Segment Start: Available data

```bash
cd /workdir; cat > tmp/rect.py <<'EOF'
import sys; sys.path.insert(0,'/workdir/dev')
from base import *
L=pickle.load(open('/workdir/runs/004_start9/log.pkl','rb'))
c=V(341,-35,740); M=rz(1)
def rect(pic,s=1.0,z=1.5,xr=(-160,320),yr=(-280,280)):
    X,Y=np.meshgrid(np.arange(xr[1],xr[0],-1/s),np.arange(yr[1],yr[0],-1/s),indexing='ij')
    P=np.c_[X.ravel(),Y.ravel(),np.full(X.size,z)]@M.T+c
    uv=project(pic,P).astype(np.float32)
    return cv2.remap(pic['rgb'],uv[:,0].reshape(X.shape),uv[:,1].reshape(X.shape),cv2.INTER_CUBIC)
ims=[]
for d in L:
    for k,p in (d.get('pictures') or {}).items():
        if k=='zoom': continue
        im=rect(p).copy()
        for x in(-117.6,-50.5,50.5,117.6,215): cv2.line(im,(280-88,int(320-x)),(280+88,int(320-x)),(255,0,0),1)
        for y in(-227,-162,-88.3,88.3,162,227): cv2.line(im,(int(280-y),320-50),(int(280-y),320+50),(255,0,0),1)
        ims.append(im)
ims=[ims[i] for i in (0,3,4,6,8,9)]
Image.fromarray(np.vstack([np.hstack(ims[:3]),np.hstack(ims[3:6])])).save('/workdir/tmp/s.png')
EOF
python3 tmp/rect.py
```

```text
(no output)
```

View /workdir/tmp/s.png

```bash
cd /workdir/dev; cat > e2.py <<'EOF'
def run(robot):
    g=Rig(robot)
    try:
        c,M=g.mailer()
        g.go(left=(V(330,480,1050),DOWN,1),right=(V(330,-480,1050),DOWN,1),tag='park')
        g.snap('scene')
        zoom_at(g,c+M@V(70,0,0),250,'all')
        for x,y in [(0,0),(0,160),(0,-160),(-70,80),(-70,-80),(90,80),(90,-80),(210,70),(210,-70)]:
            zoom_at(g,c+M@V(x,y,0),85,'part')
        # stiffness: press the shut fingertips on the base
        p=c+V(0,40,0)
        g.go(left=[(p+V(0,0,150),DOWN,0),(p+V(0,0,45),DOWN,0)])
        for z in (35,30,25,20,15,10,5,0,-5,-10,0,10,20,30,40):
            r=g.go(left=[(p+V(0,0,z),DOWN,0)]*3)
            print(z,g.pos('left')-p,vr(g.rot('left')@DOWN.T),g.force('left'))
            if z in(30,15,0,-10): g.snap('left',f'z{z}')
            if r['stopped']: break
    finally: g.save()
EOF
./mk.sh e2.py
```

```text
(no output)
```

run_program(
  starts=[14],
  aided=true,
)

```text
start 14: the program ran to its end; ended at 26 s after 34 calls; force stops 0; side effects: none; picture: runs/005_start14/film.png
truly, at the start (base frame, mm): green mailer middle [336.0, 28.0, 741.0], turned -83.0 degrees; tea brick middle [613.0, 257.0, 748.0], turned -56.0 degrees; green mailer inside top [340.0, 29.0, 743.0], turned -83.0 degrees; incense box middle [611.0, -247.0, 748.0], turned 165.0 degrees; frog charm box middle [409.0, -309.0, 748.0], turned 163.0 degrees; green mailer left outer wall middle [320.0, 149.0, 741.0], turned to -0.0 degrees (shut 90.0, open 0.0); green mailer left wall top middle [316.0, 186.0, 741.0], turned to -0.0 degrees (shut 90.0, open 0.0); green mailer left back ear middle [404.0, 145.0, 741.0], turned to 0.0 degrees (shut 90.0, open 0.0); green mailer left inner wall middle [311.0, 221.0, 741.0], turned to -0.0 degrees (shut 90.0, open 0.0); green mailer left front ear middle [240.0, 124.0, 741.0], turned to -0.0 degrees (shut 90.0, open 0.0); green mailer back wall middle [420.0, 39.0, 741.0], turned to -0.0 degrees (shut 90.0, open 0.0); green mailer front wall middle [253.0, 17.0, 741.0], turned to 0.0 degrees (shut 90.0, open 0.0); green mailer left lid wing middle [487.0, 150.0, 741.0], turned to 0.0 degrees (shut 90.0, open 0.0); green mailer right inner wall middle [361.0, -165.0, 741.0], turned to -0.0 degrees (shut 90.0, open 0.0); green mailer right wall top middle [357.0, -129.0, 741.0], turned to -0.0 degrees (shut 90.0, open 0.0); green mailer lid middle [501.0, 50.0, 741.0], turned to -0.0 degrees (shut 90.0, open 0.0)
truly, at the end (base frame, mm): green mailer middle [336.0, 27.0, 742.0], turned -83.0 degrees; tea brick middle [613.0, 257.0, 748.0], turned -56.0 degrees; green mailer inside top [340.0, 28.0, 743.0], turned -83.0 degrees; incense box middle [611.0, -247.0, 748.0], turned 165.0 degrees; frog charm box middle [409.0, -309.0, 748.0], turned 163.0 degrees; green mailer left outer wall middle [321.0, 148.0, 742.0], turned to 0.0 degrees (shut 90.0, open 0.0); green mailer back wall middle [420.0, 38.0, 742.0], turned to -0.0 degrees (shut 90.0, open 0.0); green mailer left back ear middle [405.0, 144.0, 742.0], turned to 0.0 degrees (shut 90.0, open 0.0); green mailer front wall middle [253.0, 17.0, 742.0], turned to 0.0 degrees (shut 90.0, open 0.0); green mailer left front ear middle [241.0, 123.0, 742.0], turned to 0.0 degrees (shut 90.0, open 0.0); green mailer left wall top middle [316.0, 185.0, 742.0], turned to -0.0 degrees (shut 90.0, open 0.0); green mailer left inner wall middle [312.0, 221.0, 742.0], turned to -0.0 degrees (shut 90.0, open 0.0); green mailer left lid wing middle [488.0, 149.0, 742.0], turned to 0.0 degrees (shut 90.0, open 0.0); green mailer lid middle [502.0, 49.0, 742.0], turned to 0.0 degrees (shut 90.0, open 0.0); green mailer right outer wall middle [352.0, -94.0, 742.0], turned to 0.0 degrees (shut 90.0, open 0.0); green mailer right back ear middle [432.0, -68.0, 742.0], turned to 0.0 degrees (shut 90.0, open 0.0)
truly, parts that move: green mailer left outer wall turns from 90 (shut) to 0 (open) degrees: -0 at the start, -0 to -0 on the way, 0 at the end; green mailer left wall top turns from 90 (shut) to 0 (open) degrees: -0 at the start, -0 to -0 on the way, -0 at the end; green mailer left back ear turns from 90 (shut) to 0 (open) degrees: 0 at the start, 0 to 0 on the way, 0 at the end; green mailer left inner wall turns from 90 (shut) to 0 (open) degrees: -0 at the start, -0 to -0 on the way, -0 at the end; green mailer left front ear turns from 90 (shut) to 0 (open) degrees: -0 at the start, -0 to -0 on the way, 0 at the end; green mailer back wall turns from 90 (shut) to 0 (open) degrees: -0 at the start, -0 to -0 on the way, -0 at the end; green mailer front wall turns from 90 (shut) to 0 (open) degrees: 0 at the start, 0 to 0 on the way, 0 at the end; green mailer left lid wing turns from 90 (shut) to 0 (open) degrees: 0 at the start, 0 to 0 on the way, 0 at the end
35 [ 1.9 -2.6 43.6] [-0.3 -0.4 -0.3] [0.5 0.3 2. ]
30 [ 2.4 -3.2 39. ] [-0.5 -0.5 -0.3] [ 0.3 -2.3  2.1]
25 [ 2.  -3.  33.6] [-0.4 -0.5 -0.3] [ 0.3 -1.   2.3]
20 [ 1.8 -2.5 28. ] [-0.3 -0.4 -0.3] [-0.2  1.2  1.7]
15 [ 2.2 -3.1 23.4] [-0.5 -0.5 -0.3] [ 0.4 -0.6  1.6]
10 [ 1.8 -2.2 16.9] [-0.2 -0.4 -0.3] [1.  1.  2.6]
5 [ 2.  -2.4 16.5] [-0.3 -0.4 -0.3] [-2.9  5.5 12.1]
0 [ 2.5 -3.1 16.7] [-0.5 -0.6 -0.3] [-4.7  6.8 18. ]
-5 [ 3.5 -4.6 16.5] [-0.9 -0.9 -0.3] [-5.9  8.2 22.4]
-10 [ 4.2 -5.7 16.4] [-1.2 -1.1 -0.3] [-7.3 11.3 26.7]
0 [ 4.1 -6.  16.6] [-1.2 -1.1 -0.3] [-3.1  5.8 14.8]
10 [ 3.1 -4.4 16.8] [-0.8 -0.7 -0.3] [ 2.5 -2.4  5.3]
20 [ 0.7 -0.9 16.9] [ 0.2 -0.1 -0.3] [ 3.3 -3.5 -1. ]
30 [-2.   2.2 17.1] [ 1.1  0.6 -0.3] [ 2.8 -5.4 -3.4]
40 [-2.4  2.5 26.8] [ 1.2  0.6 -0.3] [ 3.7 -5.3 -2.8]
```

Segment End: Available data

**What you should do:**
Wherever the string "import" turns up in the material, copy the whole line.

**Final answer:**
import sys; sys.path.insert(0,'/workdir/dev')
from base import *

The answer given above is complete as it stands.